Is It Time to Drop Your Land Line?

Several months ago, I mentioned that we’ve been experimenting with using Skype at home for many of our telephone calls, and that I was ready to switch to using Skype as our primary phone. Skype, for those unfamiliar, is a service that allows one to use their broadband internet connection as a telephone line.

In the article, I discussed a number of the benefits and drawbacks of this move. Clearly, it was cheaper than the cost of our land line on paper, but our land line was part of a bundled service with our telecommunications provider, and dropping the land line wouldn’t actually save us that much at all on our total bill. Although it appeared to be pricey on paper, dropping that land line would also cause us to lose our “bundling” discount, and the two almost completely counteracted each other.

So, for the time being, we’ve kept our land line, but I’ve continued to use Skype for many business-related calls.

That brings us to a suggestion from reader “Joe”:

I haven’t had a land line in nearly 5 years and haven’t missed it in the least. In the past 6 months, I’ve also switched to one of the low-cost cell phone providers for huge savings each month. By not having the land line, I’m saving about $40 a month, and by going with one of the low cost providers with unlimited usage I’ve gone to having a $45 a month cell phone bill. Total savings is about $80 to $100 a month versus having one of the pricier wireless providers and a landline at the same time.

Joe’s comment spurred me to do a serious re-evaluation of the telephone lines in use in our household. After all, our monthly telecommunications bill regularly runs into the three figures, including broadband internet, cable, a land line, and our cell phones.

What can we actively reduce from this expensive monthly mix?

The first step for figuring this out is accurately evaluating what we need. To do this, I started keeping careful track of the actual usage of our landline and our cell phones. Here are some key questions we asked ourselves during this process.

Were we actually taking advantage of the portable nature of our cell phones? Are we actually using them as truly mobile devices, meaning are we using them a significant amount outside of the home? If we’re not, then a prepaid cell phone may be all we need to take care of any mobile needs, reducing the monthly bill. From our evaluation, it appeared as though the majority of our cell phone usage was at home.

Were we truly taking advantage of our unlimited plans, or is our call volume low enough that we’d be better off with a plan with limited minutes? We were able to accurately track this by carefully examining our bills – both land line and cellular – over the last few months. How much were we using on each? Were we far below our limits? It turns out that we have never been close to our usage caps on our cell phone, so we requested a change to a different plan that will save us about $10 per month.
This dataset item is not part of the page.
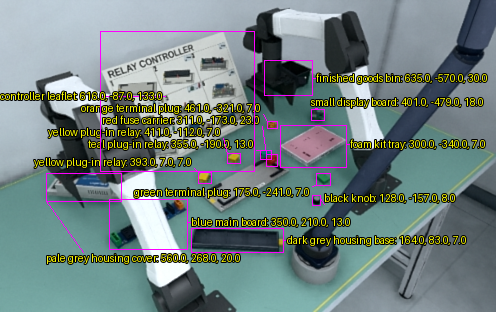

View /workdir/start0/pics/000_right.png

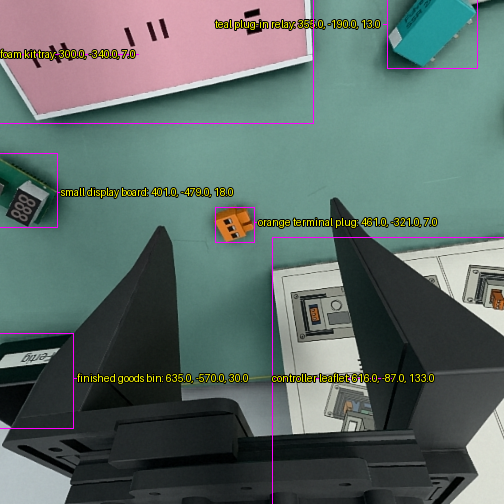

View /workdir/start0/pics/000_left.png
Were we using text messages significantly enough to pay for a plan for those, or would we be better off paying per message? This one was easy for us – we were only using a few texts per month, so we called and requested a switch to a “pay per message” plan that will save us $5 or so per month.

Is our cell phone service (while at home) as reliable as our land line service? In our case (luckily), the answer is yes. We live rather close to a tower that seems to be used by several providers, so almost every cell phone provider has stellar service from our home.

Do we travel significantly? With a three year old and a one year old at home, travel isn’t a normal part of our lifestyle, but it’s an important question to ask. The more travel you do, the more important a cell phone would be in comparison to a land line.

Taking all of these factors into consideration, the clear route for us (for the time being) is to wait until our contract expires, cancel our cell phone service, and get prepaid phones. This is our tentative plan, one that we’ll keep in mind as we monitor our phone usage over the next several months.

What’s the take-home message here? Walking carefully through your usage of such services can often point you towards ways to save money. Keep in mind what you’re actually using and what you actually need and you’ll eventually be led to the best deal for you.